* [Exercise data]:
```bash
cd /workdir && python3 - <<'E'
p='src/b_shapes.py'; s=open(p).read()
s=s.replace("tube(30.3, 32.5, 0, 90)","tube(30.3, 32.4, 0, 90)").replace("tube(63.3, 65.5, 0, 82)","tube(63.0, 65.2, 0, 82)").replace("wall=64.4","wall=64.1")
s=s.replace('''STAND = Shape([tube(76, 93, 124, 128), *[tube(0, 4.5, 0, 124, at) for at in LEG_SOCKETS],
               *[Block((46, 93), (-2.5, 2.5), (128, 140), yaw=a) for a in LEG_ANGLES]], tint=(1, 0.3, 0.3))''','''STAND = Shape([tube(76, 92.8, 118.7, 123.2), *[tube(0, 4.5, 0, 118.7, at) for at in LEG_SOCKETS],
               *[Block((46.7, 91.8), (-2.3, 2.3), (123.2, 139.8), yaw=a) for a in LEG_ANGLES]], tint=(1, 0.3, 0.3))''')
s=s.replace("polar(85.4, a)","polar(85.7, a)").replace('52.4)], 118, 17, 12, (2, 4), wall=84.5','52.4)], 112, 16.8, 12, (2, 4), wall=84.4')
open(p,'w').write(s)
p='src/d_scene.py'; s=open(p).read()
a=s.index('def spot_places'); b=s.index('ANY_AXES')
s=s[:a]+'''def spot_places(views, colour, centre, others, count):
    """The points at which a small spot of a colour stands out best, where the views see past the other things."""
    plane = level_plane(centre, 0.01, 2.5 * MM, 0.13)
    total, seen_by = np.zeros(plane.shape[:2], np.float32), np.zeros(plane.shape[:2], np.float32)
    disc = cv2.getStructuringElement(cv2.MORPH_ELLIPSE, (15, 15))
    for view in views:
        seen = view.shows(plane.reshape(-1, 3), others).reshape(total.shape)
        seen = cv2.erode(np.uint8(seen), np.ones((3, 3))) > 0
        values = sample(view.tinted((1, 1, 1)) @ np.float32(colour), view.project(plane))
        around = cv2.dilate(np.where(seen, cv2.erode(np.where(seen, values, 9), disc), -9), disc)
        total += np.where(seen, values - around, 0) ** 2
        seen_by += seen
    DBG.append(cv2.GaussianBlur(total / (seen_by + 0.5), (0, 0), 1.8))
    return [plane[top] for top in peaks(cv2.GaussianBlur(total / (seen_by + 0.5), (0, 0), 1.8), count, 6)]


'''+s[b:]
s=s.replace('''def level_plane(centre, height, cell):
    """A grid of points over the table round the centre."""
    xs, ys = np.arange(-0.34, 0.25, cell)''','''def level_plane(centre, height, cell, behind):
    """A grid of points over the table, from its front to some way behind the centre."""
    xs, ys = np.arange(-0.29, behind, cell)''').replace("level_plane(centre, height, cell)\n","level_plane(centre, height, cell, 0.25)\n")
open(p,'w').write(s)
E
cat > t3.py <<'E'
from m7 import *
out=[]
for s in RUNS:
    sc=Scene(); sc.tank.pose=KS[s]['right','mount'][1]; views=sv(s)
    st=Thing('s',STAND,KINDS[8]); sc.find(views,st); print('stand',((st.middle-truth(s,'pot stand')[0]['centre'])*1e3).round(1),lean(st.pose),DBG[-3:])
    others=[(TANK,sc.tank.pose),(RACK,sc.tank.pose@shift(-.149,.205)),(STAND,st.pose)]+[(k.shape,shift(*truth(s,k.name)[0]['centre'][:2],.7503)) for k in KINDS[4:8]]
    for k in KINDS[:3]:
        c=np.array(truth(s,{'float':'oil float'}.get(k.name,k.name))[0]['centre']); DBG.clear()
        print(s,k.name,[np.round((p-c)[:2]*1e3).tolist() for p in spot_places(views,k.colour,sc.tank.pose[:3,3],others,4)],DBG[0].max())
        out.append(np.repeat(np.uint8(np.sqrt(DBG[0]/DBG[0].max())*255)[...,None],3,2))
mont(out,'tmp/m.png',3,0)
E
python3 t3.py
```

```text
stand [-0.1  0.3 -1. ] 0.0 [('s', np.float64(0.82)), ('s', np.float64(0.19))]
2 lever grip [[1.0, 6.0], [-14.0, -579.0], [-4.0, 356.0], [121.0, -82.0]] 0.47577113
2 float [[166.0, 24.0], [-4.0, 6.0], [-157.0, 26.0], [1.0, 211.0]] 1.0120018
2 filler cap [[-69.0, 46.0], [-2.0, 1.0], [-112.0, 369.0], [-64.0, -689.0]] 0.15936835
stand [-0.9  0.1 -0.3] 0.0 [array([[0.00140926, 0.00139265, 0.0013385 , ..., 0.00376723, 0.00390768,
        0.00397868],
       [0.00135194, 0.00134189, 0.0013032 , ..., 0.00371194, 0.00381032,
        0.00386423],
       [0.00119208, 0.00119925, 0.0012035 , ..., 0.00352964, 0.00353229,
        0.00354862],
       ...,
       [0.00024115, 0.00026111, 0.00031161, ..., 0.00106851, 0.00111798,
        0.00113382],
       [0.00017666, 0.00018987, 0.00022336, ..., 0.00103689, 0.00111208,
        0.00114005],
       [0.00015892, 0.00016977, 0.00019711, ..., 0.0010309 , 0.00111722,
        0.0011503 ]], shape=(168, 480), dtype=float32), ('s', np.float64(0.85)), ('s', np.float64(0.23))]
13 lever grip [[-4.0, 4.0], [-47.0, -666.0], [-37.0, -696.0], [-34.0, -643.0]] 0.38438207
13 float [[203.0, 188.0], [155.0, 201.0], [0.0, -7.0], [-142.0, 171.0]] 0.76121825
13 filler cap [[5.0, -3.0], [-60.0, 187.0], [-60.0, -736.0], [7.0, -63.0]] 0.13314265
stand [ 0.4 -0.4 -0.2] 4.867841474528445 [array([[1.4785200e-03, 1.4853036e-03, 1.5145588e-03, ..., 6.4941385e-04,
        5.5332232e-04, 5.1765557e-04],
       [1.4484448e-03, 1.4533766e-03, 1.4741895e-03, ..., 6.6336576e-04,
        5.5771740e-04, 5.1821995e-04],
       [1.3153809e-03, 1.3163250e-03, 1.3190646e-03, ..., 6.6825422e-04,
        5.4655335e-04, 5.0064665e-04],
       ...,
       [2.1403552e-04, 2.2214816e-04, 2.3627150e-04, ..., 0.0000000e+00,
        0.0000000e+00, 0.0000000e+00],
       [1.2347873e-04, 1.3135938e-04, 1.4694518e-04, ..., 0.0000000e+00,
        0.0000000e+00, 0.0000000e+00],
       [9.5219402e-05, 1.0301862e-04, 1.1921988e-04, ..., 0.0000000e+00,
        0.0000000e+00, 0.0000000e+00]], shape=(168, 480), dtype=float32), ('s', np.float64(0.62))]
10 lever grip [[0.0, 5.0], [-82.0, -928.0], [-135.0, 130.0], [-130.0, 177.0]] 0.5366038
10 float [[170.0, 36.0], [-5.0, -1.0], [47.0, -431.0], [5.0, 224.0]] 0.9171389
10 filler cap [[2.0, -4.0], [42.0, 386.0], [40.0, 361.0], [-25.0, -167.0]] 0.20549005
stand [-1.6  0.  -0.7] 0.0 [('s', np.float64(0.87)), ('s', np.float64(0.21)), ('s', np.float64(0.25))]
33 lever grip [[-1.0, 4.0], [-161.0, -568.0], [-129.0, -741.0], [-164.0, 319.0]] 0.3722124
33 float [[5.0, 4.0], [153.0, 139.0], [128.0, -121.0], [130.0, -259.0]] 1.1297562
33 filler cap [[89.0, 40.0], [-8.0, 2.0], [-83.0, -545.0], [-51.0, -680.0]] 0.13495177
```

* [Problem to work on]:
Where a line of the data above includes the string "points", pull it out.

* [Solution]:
    """The points at which a small spot of a colour stands out best, where the views see past the other things."""
    """A grid of points over the table round the centre."""
    """A grid of points over the table, from its front to some way behind the centre."""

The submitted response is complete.